I am all for educating dentists on the rest of the body, but not if it comes at the expense of their dental training. Many dental students do not undergo residency training. They need as much exposure to the actual practice of dentistry during school that they can get. Demanding that they spend more time learning procedures not related to the practice of dentistry may mean that we produce worse dentists. One way around this would be requiring a residency, but with many dental schools costing significantly more than medical school these days, that seems an untenable solution.
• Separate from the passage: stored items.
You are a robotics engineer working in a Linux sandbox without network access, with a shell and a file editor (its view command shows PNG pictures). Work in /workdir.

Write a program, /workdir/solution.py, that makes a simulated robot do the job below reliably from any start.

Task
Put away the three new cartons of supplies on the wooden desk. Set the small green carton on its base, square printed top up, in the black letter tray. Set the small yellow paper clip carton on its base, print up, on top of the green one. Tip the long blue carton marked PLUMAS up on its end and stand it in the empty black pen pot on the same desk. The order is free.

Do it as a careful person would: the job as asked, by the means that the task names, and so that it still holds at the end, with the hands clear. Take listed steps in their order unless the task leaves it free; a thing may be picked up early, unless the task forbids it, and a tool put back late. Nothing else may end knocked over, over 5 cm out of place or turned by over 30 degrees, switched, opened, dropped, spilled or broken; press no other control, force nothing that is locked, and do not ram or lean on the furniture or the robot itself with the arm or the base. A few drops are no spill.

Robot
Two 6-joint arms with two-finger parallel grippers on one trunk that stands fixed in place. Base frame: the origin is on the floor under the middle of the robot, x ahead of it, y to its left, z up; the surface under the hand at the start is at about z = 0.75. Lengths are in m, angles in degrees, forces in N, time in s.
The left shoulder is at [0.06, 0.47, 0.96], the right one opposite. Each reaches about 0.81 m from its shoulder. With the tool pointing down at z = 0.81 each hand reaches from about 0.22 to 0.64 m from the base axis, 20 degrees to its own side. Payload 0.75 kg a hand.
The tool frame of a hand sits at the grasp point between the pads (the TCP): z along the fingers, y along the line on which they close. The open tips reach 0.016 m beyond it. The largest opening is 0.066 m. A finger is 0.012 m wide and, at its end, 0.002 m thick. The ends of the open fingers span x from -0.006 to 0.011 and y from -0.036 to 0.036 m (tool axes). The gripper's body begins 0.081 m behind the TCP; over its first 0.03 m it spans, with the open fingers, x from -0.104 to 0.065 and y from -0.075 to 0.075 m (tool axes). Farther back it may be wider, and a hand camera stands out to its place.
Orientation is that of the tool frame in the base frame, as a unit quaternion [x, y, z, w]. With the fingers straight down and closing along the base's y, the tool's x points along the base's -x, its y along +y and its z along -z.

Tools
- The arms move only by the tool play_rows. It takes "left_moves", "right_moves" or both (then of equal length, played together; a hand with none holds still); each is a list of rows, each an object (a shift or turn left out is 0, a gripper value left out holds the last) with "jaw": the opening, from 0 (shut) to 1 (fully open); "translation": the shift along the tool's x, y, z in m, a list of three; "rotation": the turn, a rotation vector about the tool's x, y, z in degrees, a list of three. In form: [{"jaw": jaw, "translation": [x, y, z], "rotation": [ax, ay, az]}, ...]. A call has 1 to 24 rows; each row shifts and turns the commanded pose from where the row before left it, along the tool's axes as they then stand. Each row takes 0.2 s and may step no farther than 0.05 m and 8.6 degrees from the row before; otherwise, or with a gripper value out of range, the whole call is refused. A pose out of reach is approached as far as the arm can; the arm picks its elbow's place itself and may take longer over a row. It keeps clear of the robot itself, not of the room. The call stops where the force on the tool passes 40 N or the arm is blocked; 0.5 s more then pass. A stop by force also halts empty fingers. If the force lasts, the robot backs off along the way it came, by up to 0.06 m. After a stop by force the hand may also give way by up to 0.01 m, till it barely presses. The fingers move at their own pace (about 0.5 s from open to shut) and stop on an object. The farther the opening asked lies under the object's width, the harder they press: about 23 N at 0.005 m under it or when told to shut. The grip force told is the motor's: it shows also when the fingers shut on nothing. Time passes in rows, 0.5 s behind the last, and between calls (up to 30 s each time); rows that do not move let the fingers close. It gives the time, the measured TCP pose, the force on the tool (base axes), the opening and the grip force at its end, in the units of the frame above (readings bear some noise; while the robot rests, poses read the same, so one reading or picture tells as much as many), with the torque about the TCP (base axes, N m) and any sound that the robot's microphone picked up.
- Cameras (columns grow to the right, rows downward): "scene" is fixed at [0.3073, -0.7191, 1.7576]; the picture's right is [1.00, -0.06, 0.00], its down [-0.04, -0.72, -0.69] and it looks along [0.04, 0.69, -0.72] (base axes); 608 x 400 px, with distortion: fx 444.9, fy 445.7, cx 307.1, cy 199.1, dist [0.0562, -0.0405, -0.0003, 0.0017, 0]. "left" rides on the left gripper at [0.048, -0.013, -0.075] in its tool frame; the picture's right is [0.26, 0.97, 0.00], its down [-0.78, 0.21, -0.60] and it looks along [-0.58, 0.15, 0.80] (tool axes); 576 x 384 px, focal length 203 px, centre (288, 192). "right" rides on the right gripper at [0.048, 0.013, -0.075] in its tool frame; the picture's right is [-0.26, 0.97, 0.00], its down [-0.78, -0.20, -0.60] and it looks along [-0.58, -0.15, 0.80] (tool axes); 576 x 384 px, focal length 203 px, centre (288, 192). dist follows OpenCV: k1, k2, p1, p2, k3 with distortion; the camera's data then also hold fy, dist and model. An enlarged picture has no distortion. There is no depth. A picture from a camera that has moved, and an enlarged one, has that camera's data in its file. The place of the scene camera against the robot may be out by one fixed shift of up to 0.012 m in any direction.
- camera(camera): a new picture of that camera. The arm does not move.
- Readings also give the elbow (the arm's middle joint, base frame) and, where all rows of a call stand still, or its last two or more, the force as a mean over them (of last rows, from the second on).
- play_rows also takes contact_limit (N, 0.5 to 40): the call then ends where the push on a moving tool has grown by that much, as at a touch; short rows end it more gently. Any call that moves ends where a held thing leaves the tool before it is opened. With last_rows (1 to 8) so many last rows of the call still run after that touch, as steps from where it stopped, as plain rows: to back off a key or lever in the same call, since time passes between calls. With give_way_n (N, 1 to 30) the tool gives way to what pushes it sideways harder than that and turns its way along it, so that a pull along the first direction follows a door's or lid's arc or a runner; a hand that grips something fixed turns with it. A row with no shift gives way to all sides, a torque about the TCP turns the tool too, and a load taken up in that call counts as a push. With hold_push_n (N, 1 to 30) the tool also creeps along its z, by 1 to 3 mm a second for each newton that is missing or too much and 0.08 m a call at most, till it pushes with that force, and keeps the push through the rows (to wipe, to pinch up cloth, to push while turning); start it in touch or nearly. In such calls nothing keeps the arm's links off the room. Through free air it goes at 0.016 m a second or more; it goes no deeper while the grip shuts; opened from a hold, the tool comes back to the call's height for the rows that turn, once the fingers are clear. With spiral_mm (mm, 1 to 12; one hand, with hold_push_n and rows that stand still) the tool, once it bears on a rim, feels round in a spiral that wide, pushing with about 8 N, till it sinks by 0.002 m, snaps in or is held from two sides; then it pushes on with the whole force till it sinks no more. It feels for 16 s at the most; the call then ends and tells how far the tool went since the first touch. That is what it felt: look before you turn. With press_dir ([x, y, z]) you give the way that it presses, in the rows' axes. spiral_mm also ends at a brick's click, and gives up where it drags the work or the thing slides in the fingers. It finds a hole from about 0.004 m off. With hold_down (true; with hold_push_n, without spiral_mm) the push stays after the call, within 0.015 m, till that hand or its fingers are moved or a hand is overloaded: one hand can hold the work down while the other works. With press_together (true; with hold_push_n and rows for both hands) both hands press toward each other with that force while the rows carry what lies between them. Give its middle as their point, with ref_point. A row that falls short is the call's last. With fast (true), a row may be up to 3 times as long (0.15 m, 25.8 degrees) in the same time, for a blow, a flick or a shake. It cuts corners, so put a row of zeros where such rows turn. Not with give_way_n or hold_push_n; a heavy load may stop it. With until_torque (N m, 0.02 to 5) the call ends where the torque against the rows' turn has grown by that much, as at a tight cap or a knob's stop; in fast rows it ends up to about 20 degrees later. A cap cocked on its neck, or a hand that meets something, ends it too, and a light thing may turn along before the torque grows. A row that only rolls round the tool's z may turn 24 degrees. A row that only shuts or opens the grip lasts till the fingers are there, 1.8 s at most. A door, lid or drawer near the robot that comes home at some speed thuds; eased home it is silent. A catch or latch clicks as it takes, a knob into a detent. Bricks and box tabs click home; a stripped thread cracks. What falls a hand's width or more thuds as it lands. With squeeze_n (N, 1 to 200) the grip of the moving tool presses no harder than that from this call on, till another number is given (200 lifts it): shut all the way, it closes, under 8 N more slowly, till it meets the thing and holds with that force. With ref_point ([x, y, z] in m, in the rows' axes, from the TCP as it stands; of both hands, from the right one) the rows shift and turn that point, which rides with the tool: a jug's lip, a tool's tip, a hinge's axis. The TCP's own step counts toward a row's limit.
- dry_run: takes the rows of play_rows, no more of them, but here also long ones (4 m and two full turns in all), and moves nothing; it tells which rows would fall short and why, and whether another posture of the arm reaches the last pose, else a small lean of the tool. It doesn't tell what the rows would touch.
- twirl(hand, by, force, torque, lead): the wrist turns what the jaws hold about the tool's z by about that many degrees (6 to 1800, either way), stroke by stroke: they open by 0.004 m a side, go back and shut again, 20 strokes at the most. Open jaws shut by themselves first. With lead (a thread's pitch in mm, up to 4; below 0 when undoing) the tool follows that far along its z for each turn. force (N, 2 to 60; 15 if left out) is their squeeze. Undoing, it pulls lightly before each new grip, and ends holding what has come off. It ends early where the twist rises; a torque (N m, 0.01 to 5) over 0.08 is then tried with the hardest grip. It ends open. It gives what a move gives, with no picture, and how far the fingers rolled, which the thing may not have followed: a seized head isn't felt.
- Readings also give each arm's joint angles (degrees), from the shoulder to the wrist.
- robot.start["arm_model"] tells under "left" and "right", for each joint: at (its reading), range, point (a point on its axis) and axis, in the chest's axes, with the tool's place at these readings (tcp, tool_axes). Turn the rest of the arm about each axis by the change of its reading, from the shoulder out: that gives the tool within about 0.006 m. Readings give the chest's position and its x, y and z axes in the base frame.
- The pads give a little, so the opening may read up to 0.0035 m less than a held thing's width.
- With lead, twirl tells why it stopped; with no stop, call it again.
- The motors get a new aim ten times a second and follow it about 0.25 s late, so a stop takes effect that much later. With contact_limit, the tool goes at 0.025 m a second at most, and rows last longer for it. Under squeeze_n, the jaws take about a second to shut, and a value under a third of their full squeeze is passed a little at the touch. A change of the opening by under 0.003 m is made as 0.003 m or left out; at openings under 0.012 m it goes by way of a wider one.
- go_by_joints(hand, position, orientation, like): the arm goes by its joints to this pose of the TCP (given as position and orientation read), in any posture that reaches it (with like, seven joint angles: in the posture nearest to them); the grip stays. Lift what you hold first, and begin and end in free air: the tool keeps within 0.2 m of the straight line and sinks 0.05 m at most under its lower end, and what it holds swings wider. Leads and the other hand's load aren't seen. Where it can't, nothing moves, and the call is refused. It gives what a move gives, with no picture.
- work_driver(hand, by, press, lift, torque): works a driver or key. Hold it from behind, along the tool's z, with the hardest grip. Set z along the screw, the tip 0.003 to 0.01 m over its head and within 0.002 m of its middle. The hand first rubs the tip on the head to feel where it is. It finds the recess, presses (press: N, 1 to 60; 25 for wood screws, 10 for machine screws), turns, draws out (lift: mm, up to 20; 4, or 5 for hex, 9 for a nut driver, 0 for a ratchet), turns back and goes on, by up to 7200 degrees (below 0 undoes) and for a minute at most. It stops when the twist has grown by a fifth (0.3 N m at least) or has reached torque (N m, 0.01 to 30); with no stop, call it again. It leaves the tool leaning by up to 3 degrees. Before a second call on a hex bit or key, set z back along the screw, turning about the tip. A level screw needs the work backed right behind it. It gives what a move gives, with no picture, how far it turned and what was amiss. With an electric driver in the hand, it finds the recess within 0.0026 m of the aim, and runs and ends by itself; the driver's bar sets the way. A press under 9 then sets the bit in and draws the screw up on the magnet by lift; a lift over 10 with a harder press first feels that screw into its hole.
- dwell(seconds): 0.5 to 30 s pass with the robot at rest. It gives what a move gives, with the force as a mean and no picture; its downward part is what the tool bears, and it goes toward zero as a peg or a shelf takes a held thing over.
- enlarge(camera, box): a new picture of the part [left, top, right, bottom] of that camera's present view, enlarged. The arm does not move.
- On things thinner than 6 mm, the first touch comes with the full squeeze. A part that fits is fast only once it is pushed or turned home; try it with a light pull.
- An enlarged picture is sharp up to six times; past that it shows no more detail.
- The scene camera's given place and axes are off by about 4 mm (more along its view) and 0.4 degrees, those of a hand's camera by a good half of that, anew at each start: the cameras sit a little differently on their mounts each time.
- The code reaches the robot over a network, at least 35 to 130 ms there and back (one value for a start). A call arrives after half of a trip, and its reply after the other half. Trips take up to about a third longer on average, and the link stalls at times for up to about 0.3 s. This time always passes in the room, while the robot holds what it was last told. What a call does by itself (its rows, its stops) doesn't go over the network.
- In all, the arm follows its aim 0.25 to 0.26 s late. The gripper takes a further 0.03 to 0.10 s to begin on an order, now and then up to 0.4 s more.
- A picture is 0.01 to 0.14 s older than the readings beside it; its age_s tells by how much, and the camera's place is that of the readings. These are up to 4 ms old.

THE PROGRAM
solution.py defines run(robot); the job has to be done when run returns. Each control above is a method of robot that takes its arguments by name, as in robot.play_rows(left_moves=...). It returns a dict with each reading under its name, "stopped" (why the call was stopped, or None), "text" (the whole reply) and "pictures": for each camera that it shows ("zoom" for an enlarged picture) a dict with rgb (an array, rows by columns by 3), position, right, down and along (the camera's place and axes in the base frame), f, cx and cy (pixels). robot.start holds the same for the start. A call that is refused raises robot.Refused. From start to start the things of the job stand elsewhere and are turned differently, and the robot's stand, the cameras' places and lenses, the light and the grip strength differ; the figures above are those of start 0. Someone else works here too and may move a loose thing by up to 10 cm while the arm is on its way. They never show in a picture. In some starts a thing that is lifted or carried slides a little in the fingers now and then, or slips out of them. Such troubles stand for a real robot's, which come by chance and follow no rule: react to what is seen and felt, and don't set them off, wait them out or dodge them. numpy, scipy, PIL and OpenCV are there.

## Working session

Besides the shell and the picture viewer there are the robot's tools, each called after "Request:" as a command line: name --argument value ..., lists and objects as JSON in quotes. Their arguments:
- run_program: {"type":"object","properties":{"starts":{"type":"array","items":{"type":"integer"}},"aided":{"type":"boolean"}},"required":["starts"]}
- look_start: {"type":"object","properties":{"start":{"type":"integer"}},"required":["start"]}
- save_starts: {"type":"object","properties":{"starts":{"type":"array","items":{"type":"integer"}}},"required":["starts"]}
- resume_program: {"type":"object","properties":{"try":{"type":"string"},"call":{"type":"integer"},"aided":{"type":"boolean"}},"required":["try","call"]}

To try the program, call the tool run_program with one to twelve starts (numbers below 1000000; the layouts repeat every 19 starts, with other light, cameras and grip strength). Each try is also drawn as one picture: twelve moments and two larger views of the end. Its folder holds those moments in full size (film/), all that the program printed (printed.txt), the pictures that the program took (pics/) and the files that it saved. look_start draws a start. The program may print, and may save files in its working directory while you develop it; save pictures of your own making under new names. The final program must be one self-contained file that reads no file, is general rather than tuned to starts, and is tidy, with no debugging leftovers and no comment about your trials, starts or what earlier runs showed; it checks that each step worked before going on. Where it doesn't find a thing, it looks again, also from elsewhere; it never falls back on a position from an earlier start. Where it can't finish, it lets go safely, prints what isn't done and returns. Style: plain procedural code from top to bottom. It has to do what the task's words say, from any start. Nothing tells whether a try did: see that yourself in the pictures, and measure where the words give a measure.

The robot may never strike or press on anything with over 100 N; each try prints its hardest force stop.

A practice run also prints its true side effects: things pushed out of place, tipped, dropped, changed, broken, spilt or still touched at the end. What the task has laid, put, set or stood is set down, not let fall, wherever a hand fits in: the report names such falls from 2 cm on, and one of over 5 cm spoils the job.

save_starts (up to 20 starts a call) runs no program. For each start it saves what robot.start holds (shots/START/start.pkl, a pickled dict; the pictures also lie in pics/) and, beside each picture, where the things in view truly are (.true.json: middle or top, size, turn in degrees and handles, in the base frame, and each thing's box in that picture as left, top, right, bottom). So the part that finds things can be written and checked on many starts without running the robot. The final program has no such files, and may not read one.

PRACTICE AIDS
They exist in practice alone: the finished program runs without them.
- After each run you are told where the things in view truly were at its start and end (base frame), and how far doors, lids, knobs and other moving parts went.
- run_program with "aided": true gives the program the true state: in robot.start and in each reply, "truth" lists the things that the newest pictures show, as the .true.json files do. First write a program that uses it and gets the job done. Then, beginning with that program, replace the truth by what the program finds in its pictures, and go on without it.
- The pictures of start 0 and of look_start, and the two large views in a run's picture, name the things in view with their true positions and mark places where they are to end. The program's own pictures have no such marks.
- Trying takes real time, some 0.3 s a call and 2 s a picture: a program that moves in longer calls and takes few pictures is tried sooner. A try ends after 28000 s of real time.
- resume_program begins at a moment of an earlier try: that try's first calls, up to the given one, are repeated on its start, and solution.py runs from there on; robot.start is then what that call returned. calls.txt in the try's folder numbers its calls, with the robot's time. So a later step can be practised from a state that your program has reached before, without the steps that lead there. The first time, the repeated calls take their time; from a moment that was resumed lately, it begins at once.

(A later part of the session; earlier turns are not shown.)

The wall between medicine and dentistry has largely served to protect dentistry from the problems that now plague medicine. I think this is a case of being careful what we wish for.
Great stuff.
.been preaching this for years. I have collaborated with all of our local medical groups. Thousands of docs…and me. Ibwould love to aid in the battle. Btw your verbiage is straight off of one of my websites
popc.com…..great minds think alike!
Excellent article.
We use to have some multi professional actions but it does not create real integration
Once more congratulation,Prof Bruce!!
I completely agree with Dr. Donoff’s view of a Dental Specialty of Medicine in form and function, unfortunately he failed to mention in his article the role of Dental professionals in Early Detection and Prevention of Oral Cancer? AHR DMD.